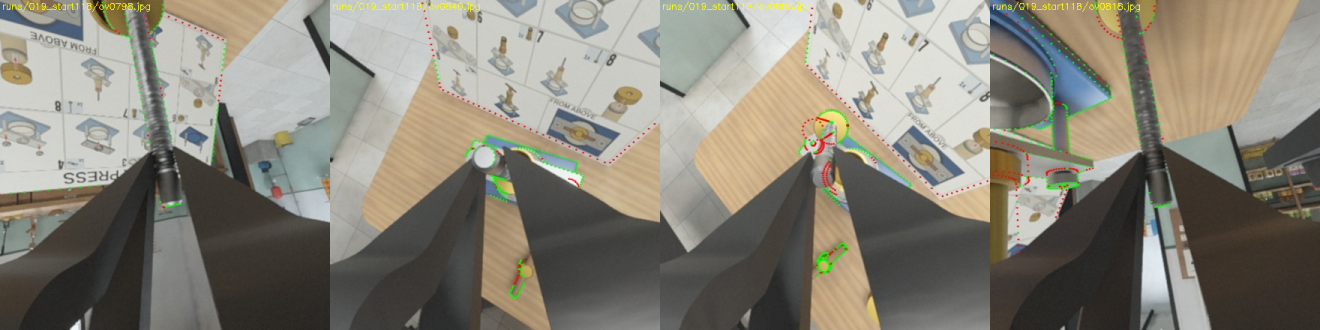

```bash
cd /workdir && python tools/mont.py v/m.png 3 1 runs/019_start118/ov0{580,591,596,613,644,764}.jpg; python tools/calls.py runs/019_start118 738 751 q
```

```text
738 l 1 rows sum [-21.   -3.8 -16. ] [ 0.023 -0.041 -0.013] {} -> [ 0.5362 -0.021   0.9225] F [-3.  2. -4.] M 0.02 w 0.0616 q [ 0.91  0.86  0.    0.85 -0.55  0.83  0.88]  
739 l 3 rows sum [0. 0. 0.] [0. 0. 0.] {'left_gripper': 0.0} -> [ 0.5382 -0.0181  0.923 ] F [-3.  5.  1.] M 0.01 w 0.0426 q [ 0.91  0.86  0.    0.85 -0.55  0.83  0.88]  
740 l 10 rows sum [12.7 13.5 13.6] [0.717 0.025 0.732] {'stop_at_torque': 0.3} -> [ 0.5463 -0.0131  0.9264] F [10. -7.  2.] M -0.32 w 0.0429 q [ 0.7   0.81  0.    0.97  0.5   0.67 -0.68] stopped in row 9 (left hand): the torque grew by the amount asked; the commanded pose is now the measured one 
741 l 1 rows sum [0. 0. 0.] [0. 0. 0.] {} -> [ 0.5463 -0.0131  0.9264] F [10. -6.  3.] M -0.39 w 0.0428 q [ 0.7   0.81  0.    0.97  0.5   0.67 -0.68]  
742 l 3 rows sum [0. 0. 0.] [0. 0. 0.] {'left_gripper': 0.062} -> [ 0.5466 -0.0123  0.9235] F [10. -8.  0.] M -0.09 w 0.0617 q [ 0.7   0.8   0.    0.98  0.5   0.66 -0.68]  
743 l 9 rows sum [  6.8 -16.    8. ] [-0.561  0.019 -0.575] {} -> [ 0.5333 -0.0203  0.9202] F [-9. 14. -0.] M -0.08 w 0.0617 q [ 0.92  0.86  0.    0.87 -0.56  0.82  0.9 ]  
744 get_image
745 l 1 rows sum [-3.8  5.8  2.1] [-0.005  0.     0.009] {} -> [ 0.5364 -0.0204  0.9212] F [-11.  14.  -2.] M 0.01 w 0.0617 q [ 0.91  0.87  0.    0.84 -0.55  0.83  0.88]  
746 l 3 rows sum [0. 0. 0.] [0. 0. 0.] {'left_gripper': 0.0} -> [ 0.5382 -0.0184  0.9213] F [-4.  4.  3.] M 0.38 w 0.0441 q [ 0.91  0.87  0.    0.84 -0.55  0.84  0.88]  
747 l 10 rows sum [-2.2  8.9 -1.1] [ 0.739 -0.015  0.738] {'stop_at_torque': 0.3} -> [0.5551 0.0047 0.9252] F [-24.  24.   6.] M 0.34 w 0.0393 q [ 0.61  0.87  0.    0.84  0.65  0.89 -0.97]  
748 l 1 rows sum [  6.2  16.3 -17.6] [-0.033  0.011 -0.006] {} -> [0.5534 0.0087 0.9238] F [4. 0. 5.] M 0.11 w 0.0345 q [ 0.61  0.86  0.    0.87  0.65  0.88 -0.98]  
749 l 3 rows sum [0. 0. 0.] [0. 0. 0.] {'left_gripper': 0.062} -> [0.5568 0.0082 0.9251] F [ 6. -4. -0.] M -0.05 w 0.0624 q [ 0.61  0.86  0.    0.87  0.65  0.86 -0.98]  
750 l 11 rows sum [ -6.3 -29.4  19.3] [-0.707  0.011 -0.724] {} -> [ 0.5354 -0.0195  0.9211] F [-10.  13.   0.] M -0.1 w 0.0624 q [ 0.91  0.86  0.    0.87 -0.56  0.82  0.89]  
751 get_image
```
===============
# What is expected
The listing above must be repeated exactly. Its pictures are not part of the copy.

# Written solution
```bash
cd /workdir && python tools/mont.py v/m.png 3 1 runs/019_start118/ov0{580,591,596,613,644,764}.jpg; python tools/calls.py runs/019_start118 738 751 q
```

```text
738 l 1 rows sum [-21.   -3.8 -16. ] [ 0.023 -0.041 -0.013] {} -> [ 0.5362 -0.021   0.9225] F [-3.  2. -4.] M 0.02 w 0.0616 q [ 0.91  0.86  0.    0.85 -0.55  0.83  0.88]  
739 l 3 rows sum [0. 0. 0.] [0. 0. 0.] {'left_gripper': 0.0} -> [ 0.5382 -0.0181  0.923 ] F [-3.  5.  1.] M 0.01 w 0.0426 q [ 0.91  0.86  0.    0.85 -0.55  0.83  0.88]  
740 l 10 rows sum [12.7 13.5 13.6] [0.717 0.025 0.732] {'stop_at_torque': 0.3} -> [ 0.5463 -0.0131  0.9264] F [10. -7.  2.] M -0.32 w 0.0429 q [ 0.7   0.81  0.    0.97  0.5   0.67 -0.68] stopped in row 9 (left hand): the torque grew by the amount asked; the commanded pose is now the measured one 
741 l 1 rows sum [0. 0. 0.] [0. 0. 0.] {} -> [ 0.5463 -0.0131  0.9264] F [10. -6.  3.] M -0.39 w 0.0428 q [ 0.7   0.81  0.    0.97  0.5   0.67 -0.68]  
742 l 3 rows sum [0. 0. 0.] [0. 0. 0.] {'left_gripper': 0.062} -> [ 0.5466 -0.0123  0.9235] F [10. -8.  0.] M -0.09 w 0.0617 q [ 0.7   0.8   0.    0.98  0.5   0.66 -0.68]  
743 l 9 rows sum [  6.8 -16.    8. ] [-0.561  0.019 -0.575] {} -> [ 0.5333 -0.0203  0.9202] F [-9. 14. -0.] M -0.08 w 0.0617 q [ 0.92  0.86  0.    0.87 -0.56  0.82  0.9 ]  
744 get_image
745 l 1 rows sum [-3.8  5.8  2.1] [-0.005  0.     0.009] {} -> [ 0.5364 -0.0204  0.9212] F [-11.  14.  -2.] M 0.01 w 0.0617 q [ 0.91  0.87  0.    0.84 -0.55  0.83  0.88]  
746 l 3 rows sum [0. 0. 0.] [0. 0. 0.] {'left_gripper': 0.0} -> [ 0.5382 -0.0184  0.9213] F [-4.  4.  3.] M 0.38 w 0.0441 q [ 0.91  0.87  0.    0.84 -0.55  0.84  0.88]  
747 l 10 rows sum [-2.2  8.9 -1.1] [ 0.739 -0.015  0.738] {'stop_at_torque': 0.3} -> [0.5551 0.0047 0.9252] F [-24.  24.   6.] M 0.34 w 0.0393 q [ 0.61  0.87  0.    0.84  0.65  0.89 -0.97]  
748 l 1 rows sum [  6.2  16.3 -17.6] [-0.033  0.011 -0.006] {} -> [0.5534 0.0087 0.9238] F [4. 0. 5.] M 0.11 w 0.0345 q [ 0.61  0.86  0.    0.87  0.65  0.88 -0.98]  
749 l 3 rows sum [0. 0. 0.] [0. 0. 0.] {'left_gripper': 0.062} -> [0.5568 0.0082 0.9251] F [ 6. -4. -0.] M -0.05 w 0.0624 q [ 0.61  0.86  0.    0.87  0.65  0.86 -0.98]  
750 l 11 rows sum [ -6.3 -29.4  19.3] [-0.707  0.011 -0.724] {} -> [ 0.5354 -0.0195  0.9211] F [-10.  13.   0.] M -0.1 w 0.0624 q [ 0.91  0.86  0.    0.87 -0.56  0.82  0.89]  
751 get_image
```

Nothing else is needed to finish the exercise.